SAN BENEDETTO DEL TRONTO– Martedì 2 aprile, presso il Teatro Concordia alle ore 17.00 e 21.30, verrà trasmesso il film: Alì ha gli occhi azzurri di Claudio Giovannesi.
Stefano e Nader condividono ogni momento della loro esistenza. Entrambi adolescenti della periferia romana invischiati in loschi giri, uno italiano e l’altro egiziano, passano dalle rapine al supermercato alle mattinate in discoteca senza che nulla intacchi il loro rapporto. Anche Brigitte, la fidanzata di Nader, è italiana ma i genitori del giovane si oppongono a un amore che considerano contrario ai loro valori culturali. Dopo l’ennesimo scontro in famiglia, Nader decide di scappare di casa per andare incontro a una settimana in cui cercherà di scoprire la propria identità. Diviso tra l’essere italiano e le radici egiziane, sopporterà freddo, fame, paura, solitudine e perdita dell’amicizia per di capire chi è.

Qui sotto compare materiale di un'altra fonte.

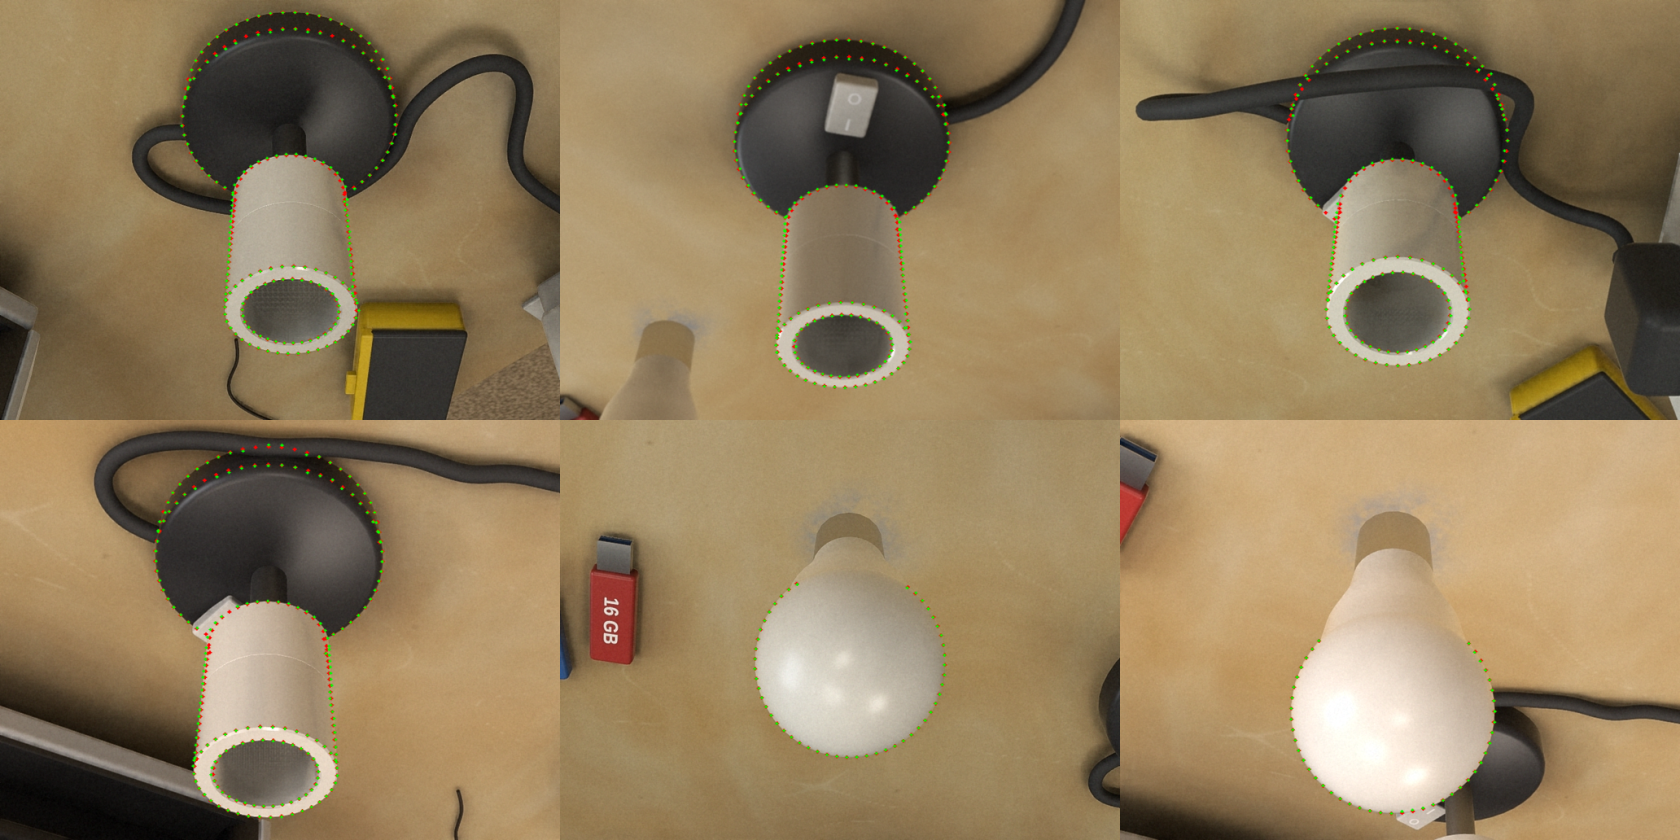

Un pedinamento di vite ai confini. Due giovani ragazzi, un italiano e un egiziano immigrato di seconda generazione, le loro famiglie, i loro amici, tutti in quella zona liminale di Roma, già in periferia, tra la fine del Raccordo e Ostia. Una terra di mezzo, quasi una terra di nessuno, popolata di immigrati di varia origine, ragazzi dalla vita difficile, in bilico tra regole troppo dure da rispettare, siano quelle imposte dalla società o dalla propria famiglia, e microcriminalità, fatta di furtarelli e rapine. C’è chi resiste. Chi, invitabilmente, cede e si ritrova immischiato in affari più grandi dei suoi 16 anni, ancora un ragazzino, ma già fin troppo adulto. Alì ha gli occhi azzurri di Claudio Giovannesi, Premio Speciale della giuria al 7° Festival Internazionale del Film di Roma, fotografa una realtà che già aveva introdotto in Fratelli d’Italia, dal quale trasporta Nader in questa fiction che mantiene un rapporto strettissimo con la vita vissuta.
La vicinanza rispetto al reale, quasi in maniera neorealistica (dai non attori che mantengono i loro nomi e portano le loro esperienze nel film al grande spazio dato agli esterni, magnificamente fotografati da Daniele Ciprì, passando per un linguaggio tipicamente quotidiano e dialettale), è sottolineata dalla preponderanza dei primi piani, su cui Giovannesi si focalizza, cogliendo espressioni e conflitti interiori e stando addosso ai suoi personaggi, quasi un tutt’uno con la macchina da presa. Si accorcia qualsiasi distanza, non solo spaziale, ma anche da un punto di vista psicologico, andando a partecipare emotivamente alle vicende di questi ragazzi, pur sapendo mantenere un’oggettività necessaria per porter parlare di temi importanti quali l’immigrazione, l’integrazione difficile nella società, la differenza di etnia e i conflitti religiosi. Giovannesi presenta questa realtà in maniera naturale, a partire dal quotidiano e dall’ambiente familiare, quello in cui Nader è diviso tra le leggi dei genitori, ancora legati alla loro tradizione e al loro paese d’origine, mentre il ragazzo si sente del tutto italiano e vorrebbe vivere come tale, fare tutto ciò che è concesso agli altri sedicenni, per poi contraddirsi e comportarsi come il padre avrebbe fatto. Un paradosso, quasi una performance nell’assumere un ruolo diverso da quello che gli è stato assegnato, quasi una finzione così come quegli occhi azzurri che celano quelli veri, di un caldo nocciola. Il reale, allora, emerge direttamente dalla macchina da presa, dalle immagini grezze e brutali, dirette, dallo sguardo di Nader e dalle sue lacrime. Quella di Giovannesi è una lezione colta e rielaborata in maniera attualissima, in grado di colpire lo spettatore e stimolare la riflessione. Un esempio che il cinema italiano dovrebbe seguire più spesso.